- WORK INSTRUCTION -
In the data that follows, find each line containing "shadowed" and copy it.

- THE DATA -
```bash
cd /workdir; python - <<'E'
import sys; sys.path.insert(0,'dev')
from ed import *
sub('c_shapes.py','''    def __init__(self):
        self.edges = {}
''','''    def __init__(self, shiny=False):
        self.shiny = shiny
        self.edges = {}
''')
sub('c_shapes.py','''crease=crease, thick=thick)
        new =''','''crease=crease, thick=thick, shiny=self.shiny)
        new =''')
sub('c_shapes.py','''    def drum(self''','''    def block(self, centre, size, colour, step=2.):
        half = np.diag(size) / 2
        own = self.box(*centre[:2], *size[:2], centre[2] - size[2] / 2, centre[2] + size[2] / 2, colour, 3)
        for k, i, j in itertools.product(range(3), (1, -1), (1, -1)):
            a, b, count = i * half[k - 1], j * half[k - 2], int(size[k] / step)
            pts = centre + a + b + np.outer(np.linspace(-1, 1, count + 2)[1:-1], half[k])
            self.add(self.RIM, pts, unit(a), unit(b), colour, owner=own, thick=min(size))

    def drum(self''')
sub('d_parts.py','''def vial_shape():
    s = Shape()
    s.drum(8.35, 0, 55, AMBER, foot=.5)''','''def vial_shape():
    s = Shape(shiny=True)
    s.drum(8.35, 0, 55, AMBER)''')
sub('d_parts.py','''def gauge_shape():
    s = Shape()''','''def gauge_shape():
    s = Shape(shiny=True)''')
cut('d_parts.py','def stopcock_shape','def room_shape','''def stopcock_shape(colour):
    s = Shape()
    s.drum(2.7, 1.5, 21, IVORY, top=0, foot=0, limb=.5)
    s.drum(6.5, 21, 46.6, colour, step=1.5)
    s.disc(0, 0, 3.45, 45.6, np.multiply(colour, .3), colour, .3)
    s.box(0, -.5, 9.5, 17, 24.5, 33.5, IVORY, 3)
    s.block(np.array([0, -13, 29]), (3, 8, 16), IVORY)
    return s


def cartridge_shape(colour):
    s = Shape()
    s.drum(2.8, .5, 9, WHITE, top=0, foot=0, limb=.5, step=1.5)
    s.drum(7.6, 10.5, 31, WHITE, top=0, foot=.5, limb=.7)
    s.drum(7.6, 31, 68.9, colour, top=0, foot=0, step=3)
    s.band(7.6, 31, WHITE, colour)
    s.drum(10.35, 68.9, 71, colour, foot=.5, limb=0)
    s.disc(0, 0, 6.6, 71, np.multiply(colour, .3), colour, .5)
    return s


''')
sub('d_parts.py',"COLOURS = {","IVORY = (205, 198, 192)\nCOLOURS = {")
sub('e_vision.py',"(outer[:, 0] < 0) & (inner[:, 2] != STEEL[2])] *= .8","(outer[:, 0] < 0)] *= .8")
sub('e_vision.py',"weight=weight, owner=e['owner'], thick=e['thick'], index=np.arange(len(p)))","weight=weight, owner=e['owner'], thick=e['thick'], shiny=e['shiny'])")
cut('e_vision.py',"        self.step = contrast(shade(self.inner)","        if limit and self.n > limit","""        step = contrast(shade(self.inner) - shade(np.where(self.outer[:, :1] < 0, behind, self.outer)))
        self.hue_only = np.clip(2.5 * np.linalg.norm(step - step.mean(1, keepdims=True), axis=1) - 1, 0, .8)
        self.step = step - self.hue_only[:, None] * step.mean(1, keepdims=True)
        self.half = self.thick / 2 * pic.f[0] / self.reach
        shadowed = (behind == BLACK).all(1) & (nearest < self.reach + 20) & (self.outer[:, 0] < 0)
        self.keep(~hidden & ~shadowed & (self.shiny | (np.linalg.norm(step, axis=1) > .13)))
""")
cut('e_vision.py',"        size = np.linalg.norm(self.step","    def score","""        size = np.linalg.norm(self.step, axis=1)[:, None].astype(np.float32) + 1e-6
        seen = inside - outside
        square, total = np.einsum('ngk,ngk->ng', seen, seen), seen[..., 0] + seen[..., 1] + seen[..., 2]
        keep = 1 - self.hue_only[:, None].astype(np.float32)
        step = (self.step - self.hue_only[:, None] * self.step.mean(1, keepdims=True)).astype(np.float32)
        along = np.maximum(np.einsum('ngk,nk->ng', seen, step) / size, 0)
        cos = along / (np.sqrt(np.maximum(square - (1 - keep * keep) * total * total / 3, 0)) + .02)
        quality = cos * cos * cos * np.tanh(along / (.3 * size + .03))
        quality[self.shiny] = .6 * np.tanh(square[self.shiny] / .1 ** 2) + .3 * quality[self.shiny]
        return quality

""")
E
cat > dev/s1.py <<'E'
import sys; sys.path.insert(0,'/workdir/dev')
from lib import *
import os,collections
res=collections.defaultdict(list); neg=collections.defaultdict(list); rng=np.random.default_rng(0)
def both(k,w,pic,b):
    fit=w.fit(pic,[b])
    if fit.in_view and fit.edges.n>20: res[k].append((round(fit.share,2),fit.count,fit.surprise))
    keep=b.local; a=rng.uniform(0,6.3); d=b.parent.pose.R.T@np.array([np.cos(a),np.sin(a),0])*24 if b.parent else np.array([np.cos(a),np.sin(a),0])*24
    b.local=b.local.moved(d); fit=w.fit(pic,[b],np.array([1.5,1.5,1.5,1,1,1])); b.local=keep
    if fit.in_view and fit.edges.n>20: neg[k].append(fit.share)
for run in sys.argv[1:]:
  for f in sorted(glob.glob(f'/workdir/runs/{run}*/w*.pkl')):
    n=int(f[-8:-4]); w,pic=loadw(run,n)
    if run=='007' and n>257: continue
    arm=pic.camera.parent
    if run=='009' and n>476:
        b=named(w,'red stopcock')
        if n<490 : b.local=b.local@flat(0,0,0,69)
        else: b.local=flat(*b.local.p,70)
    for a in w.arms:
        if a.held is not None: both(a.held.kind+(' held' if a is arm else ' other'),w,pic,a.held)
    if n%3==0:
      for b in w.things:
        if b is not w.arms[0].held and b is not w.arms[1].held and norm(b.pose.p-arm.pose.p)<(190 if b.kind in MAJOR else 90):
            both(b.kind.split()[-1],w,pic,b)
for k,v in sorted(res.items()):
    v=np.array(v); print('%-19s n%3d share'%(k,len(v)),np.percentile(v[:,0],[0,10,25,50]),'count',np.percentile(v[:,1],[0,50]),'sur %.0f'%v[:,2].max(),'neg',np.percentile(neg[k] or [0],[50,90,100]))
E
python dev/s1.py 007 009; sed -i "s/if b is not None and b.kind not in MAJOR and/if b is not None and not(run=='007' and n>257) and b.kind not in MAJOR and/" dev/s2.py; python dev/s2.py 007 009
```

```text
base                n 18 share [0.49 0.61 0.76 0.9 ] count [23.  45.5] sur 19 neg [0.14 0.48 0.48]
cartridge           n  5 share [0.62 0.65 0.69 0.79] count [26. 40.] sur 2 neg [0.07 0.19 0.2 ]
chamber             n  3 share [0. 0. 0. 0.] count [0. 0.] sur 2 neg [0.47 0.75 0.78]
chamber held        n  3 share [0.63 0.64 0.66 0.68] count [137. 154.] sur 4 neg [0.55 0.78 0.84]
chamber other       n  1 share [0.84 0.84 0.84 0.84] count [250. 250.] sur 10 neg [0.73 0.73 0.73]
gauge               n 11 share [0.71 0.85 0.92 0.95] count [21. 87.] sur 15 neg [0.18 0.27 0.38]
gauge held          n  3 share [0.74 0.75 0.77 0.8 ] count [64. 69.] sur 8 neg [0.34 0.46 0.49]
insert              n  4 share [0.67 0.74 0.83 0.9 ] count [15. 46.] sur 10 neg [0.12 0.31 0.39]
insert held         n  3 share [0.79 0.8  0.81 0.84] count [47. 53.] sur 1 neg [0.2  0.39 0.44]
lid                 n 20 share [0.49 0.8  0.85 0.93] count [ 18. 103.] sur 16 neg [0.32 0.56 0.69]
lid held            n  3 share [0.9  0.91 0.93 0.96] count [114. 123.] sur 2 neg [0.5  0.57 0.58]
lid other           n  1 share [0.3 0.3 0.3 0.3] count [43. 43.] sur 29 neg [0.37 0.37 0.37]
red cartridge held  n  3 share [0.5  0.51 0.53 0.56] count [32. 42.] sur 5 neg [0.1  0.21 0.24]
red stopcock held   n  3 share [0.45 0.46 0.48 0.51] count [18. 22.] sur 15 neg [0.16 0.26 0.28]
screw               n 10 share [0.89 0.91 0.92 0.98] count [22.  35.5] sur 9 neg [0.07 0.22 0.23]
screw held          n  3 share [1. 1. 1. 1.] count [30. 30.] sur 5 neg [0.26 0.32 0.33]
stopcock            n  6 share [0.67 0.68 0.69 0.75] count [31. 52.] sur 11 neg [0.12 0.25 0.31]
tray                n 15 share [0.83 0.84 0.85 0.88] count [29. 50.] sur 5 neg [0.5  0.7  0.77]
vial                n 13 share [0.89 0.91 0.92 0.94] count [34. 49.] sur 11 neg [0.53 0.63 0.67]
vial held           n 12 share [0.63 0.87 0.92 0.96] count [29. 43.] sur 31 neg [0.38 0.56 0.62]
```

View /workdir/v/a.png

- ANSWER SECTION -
        shadowed = (behind == BLACK).all(1) & (nearest < self.reach + 20) & (self.outer[:, 0] < 0)
        self.keep(~hidden & ~shadowed & (self.shiny | (np.linalg.norm(step, axis=1) > .13)))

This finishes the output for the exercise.